Les chercheurs ont affiné les critères pour identifier les patients atteints de cancer colorectal métastatique (CCRm) qui bénéficieraient le plus du traitement biologique ciblé Erbitux (cetuximab). Les résultats de deux études présentées récemment au congrès de la Société européenne d’oncologie médicale (ESMO) à Stockholm, en Suède, révèlent que les patients ayant une constitution génétique spécifique, commune dans leurs tumeurs, et dont la propagation du cancer est confinée au foie, auraient plus de 75% de chances de pouvoir subir une chirurgie potentiellement curative. Si les tumeurs secondaires diminuent suffisamment grâce à la thérapie, elles peuvent être enlevées chirurgicalement. Quand un chirurgien réussit à retirer toutes les traces de tumeurs – ce qui est un défi considérable – les patients peuvent être considérés comme techniquement guéris et vivre de nombreuses années. Les oncologues utilisent le terme «guérison», en sachant que certains cancers peuvent récidiver des années après, mais historiquement, au moins un patient sur cinq traité pour un cancer est encore en vie dix ans après son diagnostic.
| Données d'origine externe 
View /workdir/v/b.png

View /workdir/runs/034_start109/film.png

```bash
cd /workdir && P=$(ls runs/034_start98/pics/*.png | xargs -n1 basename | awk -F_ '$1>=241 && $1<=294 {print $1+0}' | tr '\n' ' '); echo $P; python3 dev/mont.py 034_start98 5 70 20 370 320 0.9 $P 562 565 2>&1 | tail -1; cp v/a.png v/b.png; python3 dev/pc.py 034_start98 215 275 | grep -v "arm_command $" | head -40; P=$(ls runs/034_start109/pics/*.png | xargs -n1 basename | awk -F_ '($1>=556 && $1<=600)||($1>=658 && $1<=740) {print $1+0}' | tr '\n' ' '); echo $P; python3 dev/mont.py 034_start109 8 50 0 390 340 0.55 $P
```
Les tumeurs colorectales exprimant le gène KRAS sous sa forme naturelle ou «sauvage» ont montré une réponse significative à Erbitux et à la chimiothérapie dans les deux études de l’ESMO, alors qu’elles présentaient une réponse moins efficace à la chimiothérapie seule. Les patients dont les tumeurs possédaient une version mutée du gène KRAS n’ont pas bénéficié de l’ajout d’Erbitux à leur traitement de chimiothérapie.
Au fil des années, les scientifiques ont mis en lumière le rôle des gènes KRAS dans la régulation d’une protéine qui influence la croissance et la prolifération des cellules cancéreuses. Le gène KRAS de type sauvage est activé par des facteurs de croissance qui se lient au récepteur du facteur de croissance épidermique (EGFR) à la surface des cellules tumorales. Lorsque des inhibiteurs de l’EGFR, comme Erbitux, bloquent ces récepteurs, l’activité du gène KRAS de type sauvage est désactivée. En revanche, les gènes KRAS mutants, sous forme activée, ne peuvent pas être «désactivés» par ces inhibiteurs, ce qui leur permet de continuer à stimuler la croissance du cancer, indépendamment de l’EGFR. Bien que les tumeurs présentant des gènes KRAS mutants ne répondent pas à Erbitux, elles demeurent sensibles à la chimiothérapie, et des recherches sont en cours pour développer des traitements augmentant l’efficacité de la chimiothérapie pour ces types de tumeurs.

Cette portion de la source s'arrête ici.